Une image de professionnel

Un client qui chercherait un artisan au black part déjà avec un mauvais point : c’est très probablement un mauvais payeur, ou un particulier qui n’a pas assez de budget pour faire réaliser ses travaux à hauteur de ce qu’ils devraient coûter. Économiser sans vergogne sur les matériaux, les techniques ou les prestations peut conduire à un travail de mauvaise qualité, qui ne remplirait pas ou mal ses fonctions. Quant à l’artisan qui se présente au client sans aucune garantie, ce dernier ne rassure pas sur la qualité probable de son travail, et pour cause : il ne sera absolument pas tenu pour responsable des dégâts éventuels !

Pour votre client, travailler avec un artisan du BTP déclaré, disposant donc d’une assurance professionnelle (obligatoire) et ayant souscrit une assurance décennale est aussi la garantie d’avoir affaire à un vrai professionnel et pas à un escroc.

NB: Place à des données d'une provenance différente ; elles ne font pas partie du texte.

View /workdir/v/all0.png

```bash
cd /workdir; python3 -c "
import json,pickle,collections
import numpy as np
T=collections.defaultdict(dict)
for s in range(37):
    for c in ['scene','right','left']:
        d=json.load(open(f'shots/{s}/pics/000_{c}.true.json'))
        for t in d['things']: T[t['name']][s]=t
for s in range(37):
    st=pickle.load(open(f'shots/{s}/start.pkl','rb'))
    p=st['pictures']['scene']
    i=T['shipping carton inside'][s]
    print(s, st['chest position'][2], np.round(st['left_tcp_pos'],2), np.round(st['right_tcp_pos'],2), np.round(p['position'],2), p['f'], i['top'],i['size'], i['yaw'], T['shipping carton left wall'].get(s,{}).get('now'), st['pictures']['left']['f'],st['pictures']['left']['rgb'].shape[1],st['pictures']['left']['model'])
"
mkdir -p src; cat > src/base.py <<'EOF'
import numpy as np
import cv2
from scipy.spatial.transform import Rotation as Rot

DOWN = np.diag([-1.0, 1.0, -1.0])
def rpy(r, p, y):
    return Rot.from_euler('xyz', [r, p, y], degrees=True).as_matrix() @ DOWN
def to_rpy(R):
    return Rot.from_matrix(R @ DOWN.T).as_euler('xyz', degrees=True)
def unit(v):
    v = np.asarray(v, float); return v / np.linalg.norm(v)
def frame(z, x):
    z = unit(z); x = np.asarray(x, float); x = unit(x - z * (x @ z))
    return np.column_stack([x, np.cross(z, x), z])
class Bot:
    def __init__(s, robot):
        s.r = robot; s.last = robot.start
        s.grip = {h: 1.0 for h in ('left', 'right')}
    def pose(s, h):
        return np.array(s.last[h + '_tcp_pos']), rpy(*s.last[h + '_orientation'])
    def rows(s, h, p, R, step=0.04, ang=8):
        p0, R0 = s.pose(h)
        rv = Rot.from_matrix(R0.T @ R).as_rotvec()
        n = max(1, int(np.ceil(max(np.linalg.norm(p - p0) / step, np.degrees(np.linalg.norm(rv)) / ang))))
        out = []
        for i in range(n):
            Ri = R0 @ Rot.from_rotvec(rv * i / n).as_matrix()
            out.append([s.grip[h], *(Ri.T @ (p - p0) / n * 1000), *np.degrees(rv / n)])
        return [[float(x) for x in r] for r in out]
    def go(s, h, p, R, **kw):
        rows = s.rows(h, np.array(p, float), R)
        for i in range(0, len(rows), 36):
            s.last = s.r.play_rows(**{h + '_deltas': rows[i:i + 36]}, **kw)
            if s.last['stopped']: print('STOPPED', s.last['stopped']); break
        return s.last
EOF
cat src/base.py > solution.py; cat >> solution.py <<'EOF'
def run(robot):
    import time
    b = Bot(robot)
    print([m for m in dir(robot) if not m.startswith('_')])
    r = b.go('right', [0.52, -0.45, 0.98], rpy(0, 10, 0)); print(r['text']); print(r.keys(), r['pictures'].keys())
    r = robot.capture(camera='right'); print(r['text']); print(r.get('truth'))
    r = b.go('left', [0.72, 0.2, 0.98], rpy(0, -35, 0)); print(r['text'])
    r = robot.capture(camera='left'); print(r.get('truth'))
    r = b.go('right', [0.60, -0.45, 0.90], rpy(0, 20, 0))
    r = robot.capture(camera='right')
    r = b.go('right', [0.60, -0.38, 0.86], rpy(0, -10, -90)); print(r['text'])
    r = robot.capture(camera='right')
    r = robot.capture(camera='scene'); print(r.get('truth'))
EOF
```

Les cas de chantier jamais terminés ou mal faits sont hélas courants et les clients, de mieux en mieux sensibilisés à ce problème, cherchent à s’en prémunir. Avec le travail au noir, aucun recours n’est possible, ni de la part du client envers vous, ni de votre part envers lui s’il décide de vous nuire. En présentant spontanément votre assurance décennale, vous rassurez donc le client, vous vous protégez et vous contribuez à la bonne réputation des artisans du bâtiment. En effet, le secteur du BTP est particulièrement concerné par le risque de travail non déclaré, principalement sur les petits et moyens chantiers de rénovation chez les particuliers.

Notez que l’assurance décennale doit figurer sur les devis et factures transmis aux clients. Elle engage votre responsabilité pendant 10 ans, mais ne s’exerce que dans une zone géographique bien précise mentionnée sur le contrat (couverture géographique). Même si vous déposez le bilan de votre entreprise, votre responsabilité restera engagée pour la durée restante selon la date à laquelle vous avez livré vos chantiers, et peut donc être mobilisée même après cessation de votre activité.